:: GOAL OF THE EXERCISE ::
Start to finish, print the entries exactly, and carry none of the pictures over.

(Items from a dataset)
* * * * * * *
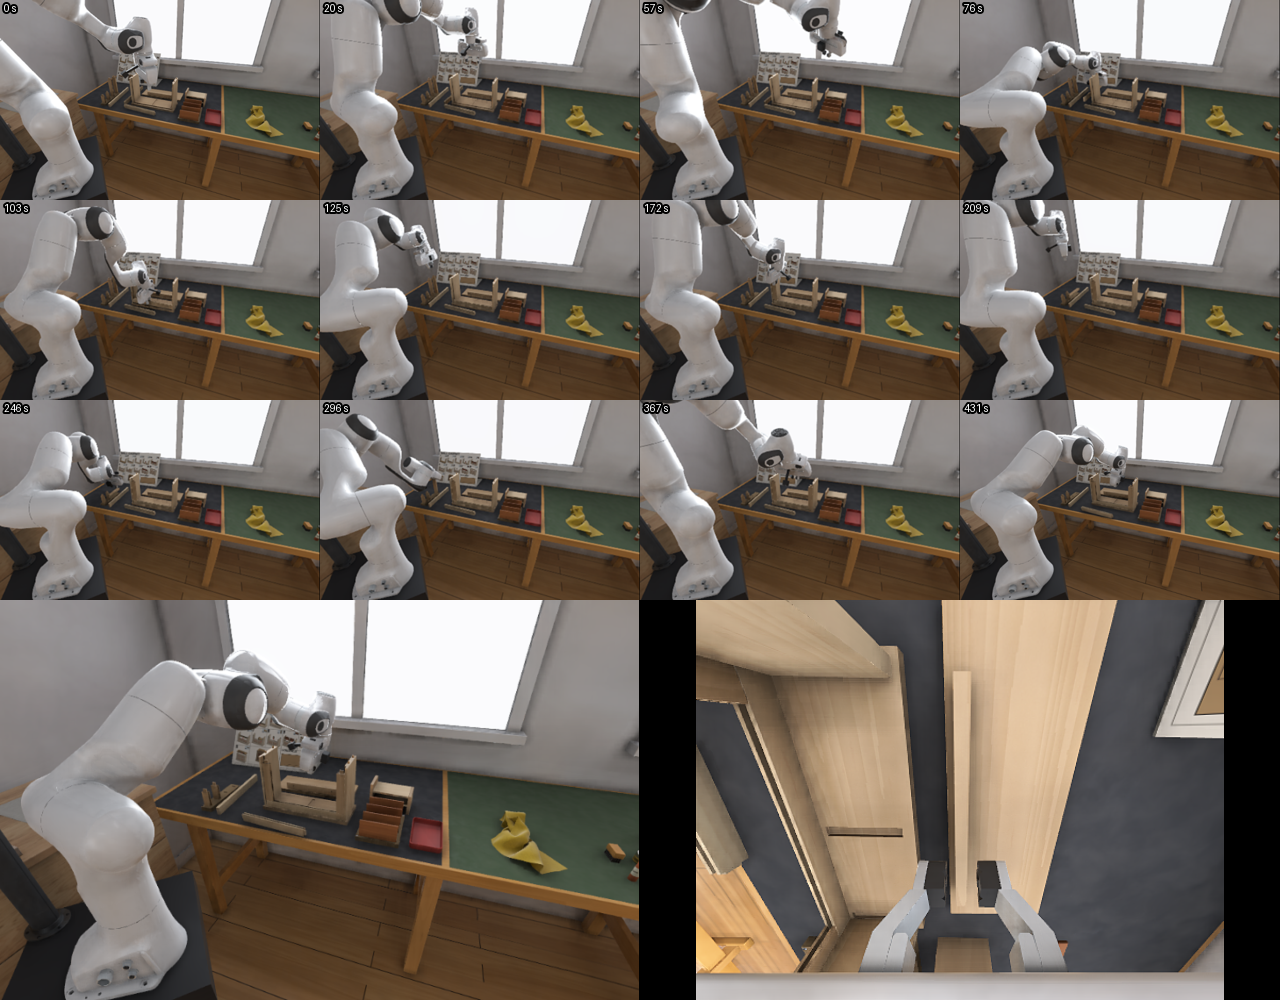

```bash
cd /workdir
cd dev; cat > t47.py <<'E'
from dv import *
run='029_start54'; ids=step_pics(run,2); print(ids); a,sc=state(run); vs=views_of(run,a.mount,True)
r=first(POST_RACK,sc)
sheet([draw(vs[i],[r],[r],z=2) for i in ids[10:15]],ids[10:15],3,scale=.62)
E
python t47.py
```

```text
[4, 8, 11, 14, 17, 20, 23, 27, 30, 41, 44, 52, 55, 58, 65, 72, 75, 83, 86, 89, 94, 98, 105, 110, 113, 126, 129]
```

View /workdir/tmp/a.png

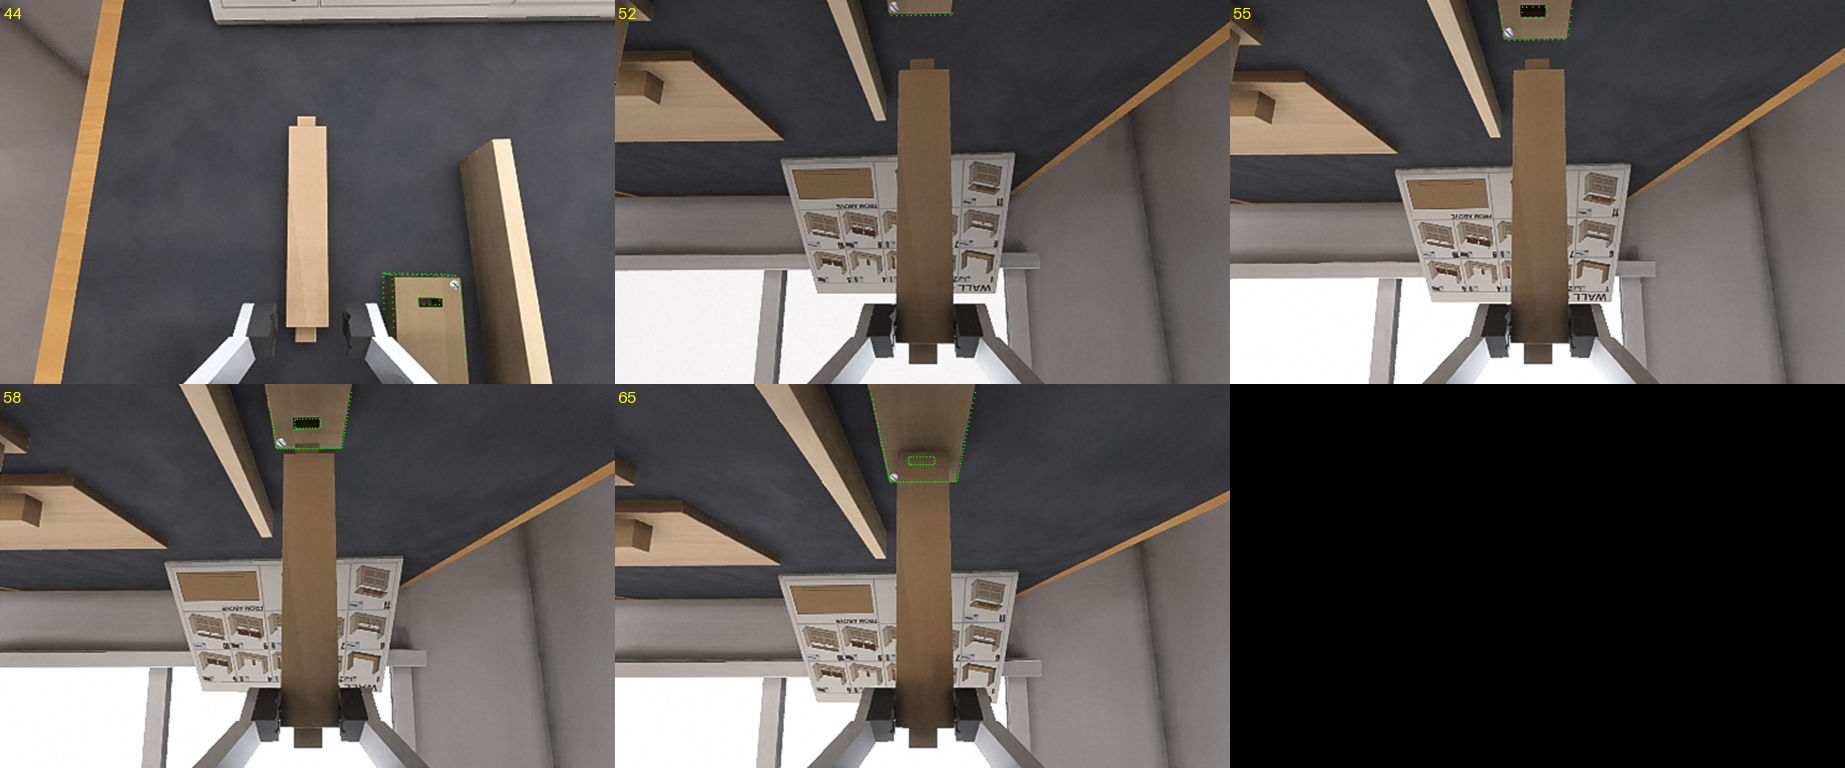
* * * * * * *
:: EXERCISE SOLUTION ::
```bash
cd /workdir
cd dev; cat > t47.py <<'E'
from dv import *
run='029_start54'; ids=step_pics(run,2); print(ids); a,sc=state(run); vs=views_of(run,a.mount,True)
r=first(POST_RACK,sc)
sheet([draw(vs[i],[r],[r],z=2) for i in ids[10:15]],ids[10:15],3,scale=.62)
E
python t47.py
```

```text
[4, 8, 11, 14, 17, 20, 23, 27, 30, 41, 44, 52, 55, 58, 65, 72, 75, 83, 86, 89, 94, 98, 105, 110, 113, 126, 129]
```

View /workdir/tmp/a.png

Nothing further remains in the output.